Moreover, whoever gets selected as the new host would likely not want to work for a producer who not only wanted that host’s job, but had that hosting job (at least for a hot second). For a lot of reasons, then, Richards should be on his way out at “Jeopardy!” probably not within weeks, but within months.

Restart the Search

In addition to replacing Richards as producer, Sony Pictures Entertainment should take two other steps. First, it needs to conduct an entirely new search for a host, and do so from scratch. Even though this space called the search long-running, because it was, the fact that Richards apparently had a thumb, and quite possibly a fist, on the scale makes everything associated with that process tainted.

Partisans rooting for people like Ken Jennings or LeVar Burton immediately pushed for their candidate to get the “Jeopardy!” hosting job. But lest one forget, Jennings has his own history of intemperate remarks, which resurfaced earlier this year as his episodes as guest host prepared to air.

If Sony didn’t vet their in-house candidate in Richards properly — and they didn’t — then it’s fair to assume they didn’t vet their other candidates thoroughly either. Moreover, for all we know, Richards could have attempted to exclude guest hosts he thought might have threatened his shot at getting the permanent gig.
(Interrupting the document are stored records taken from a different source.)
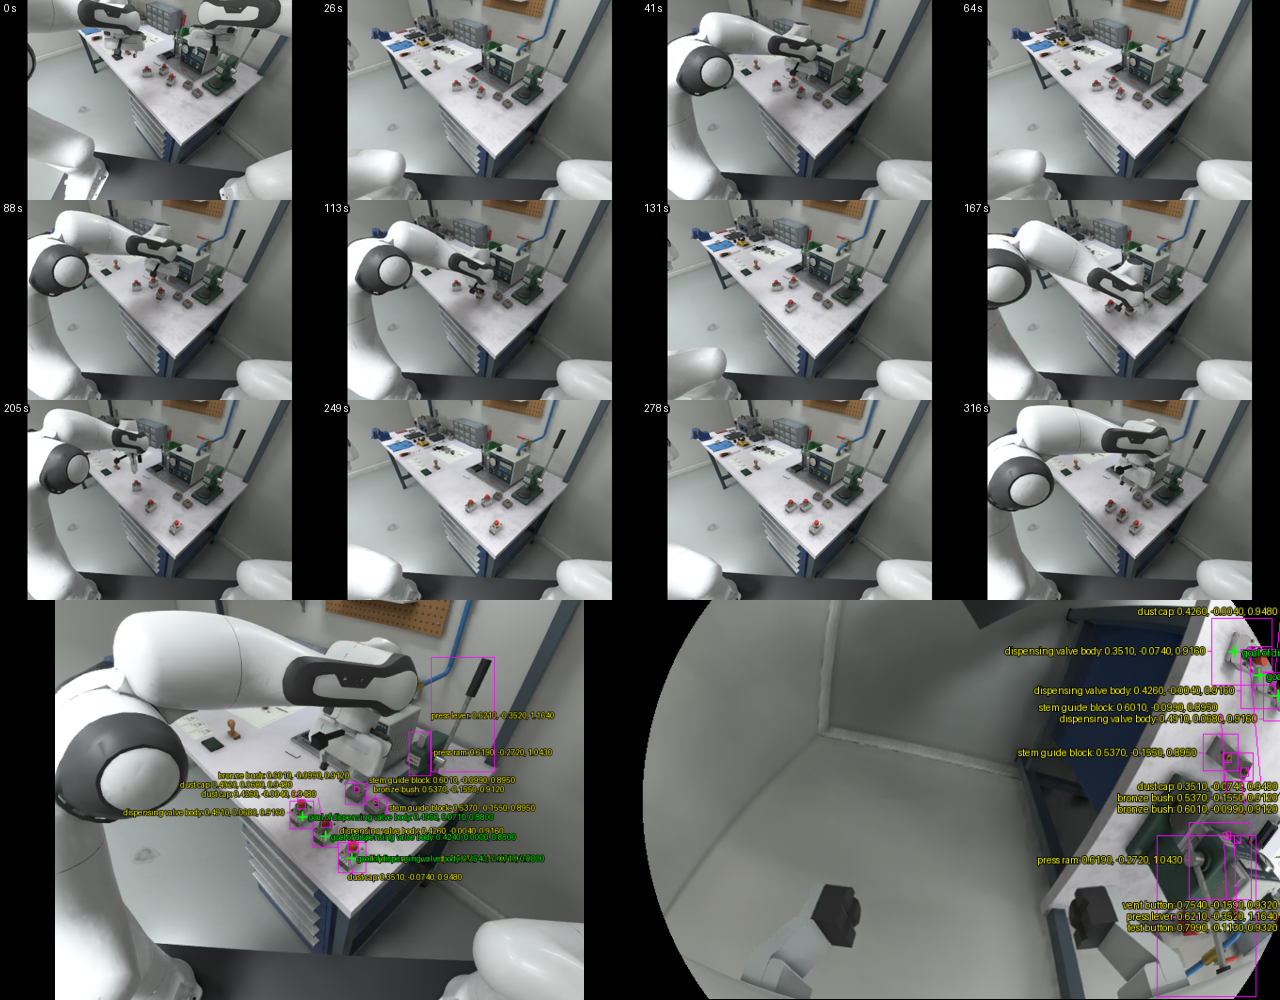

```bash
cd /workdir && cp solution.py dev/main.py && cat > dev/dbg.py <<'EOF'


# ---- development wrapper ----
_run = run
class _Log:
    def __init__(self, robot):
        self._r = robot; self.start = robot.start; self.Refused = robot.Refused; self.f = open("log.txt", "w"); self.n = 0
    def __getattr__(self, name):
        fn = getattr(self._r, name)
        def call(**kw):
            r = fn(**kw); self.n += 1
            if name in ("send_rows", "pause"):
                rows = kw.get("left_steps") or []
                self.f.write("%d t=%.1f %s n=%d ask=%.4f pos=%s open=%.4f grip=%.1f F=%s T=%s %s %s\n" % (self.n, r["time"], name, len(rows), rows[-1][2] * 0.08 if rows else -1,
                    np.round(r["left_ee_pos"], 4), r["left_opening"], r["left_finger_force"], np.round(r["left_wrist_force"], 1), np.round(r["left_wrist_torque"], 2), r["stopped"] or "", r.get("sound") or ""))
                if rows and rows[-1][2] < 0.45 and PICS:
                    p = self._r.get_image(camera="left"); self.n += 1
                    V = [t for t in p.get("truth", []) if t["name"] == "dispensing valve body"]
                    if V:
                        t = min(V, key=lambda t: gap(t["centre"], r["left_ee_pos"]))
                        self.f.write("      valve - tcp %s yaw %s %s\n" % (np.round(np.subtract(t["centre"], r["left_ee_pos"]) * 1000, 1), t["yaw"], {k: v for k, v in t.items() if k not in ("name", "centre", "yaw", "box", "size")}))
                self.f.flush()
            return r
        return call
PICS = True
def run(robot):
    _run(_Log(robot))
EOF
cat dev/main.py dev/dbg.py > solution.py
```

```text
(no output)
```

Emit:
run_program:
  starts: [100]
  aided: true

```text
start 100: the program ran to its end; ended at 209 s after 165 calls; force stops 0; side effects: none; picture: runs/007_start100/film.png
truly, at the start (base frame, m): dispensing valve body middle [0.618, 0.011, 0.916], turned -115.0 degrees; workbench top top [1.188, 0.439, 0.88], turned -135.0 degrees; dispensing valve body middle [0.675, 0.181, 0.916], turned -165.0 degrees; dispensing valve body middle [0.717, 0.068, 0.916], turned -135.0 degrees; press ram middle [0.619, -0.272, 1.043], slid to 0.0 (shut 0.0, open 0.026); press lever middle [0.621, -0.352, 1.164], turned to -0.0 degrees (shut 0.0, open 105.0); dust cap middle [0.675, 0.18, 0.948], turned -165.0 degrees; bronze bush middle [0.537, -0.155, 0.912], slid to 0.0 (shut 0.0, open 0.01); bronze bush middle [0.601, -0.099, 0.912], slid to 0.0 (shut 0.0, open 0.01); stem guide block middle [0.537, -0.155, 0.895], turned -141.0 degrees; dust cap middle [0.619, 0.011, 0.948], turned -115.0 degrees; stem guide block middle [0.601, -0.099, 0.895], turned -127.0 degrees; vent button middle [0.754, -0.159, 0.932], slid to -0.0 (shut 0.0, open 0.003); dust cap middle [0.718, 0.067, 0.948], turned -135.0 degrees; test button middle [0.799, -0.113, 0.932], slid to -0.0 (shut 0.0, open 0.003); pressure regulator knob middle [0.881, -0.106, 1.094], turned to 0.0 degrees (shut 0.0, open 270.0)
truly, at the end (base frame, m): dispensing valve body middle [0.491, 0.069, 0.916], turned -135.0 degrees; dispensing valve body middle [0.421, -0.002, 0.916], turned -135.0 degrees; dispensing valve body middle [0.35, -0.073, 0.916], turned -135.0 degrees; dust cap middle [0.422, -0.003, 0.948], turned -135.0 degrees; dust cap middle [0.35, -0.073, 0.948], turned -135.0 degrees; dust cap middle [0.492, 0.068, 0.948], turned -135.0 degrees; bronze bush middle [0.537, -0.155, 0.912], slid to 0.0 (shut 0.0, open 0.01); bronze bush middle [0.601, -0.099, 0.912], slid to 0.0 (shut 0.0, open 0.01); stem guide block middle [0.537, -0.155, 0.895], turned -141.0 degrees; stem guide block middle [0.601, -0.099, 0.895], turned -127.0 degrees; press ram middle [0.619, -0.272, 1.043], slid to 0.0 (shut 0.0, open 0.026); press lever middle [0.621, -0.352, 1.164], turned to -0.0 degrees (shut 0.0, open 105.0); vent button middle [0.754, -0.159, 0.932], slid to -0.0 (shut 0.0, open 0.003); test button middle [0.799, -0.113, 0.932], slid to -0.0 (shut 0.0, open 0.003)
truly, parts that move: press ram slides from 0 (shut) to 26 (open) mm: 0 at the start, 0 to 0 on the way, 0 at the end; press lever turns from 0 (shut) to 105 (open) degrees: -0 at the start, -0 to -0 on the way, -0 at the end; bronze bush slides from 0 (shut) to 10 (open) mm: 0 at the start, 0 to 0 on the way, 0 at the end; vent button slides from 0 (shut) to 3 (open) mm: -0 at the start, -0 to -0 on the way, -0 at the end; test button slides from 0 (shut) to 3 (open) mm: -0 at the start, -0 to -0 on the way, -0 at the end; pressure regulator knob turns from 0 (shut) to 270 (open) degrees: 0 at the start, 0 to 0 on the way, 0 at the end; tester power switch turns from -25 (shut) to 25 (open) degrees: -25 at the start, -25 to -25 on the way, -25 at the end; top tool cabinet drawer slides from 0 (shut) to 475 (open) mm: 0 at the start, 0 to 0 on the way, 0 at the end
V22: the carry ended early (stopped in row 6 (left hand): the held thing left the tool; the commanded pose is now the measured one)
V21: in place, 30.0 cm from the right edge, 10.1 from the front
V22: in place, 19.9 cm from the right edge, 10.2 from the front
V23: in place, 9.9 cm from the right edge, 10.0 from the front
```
To borrow from Donald Rumsfeld, at this point Sony doesn’t know what it doesn’t know about its other candidates. It needs to begin at square one, and start the process from scratch.

Back to Basics

Beyond that, Sony should do one other thing with “Jeopardy!”: Nothing.

No prime-time specials, no flashy new gimmicks, no changes to the format or content, for two to three years after the new host is in place. Beg the staff to stay on and even ask some of those who had retired to come back. Having Harry Friedman, who served as executive producer of both “Jeopardy!” and “Wheel of Fortune” through the spring of 2020, return as an interim producer for the next year or two would provide continuity and a way for Richards to exit both programs — which he needs to do.

This space suggested last week that Sony’s decision to launch other specials represented an attempt to expand the “Jeopardy!” branch’s reach. To put it more crassly, they saw more dollar signs on the table and wanted to cash in.

That move has now backfired spectacularly, with a show and a franchise in chaos. The best thing Sony can do now involves the old adage: When you’re in a hole, stop digging. Hire good guest hosts (and eventually a permanent host), don’t mess with their prior success, and move on from Mike Richards. The sooner, the better.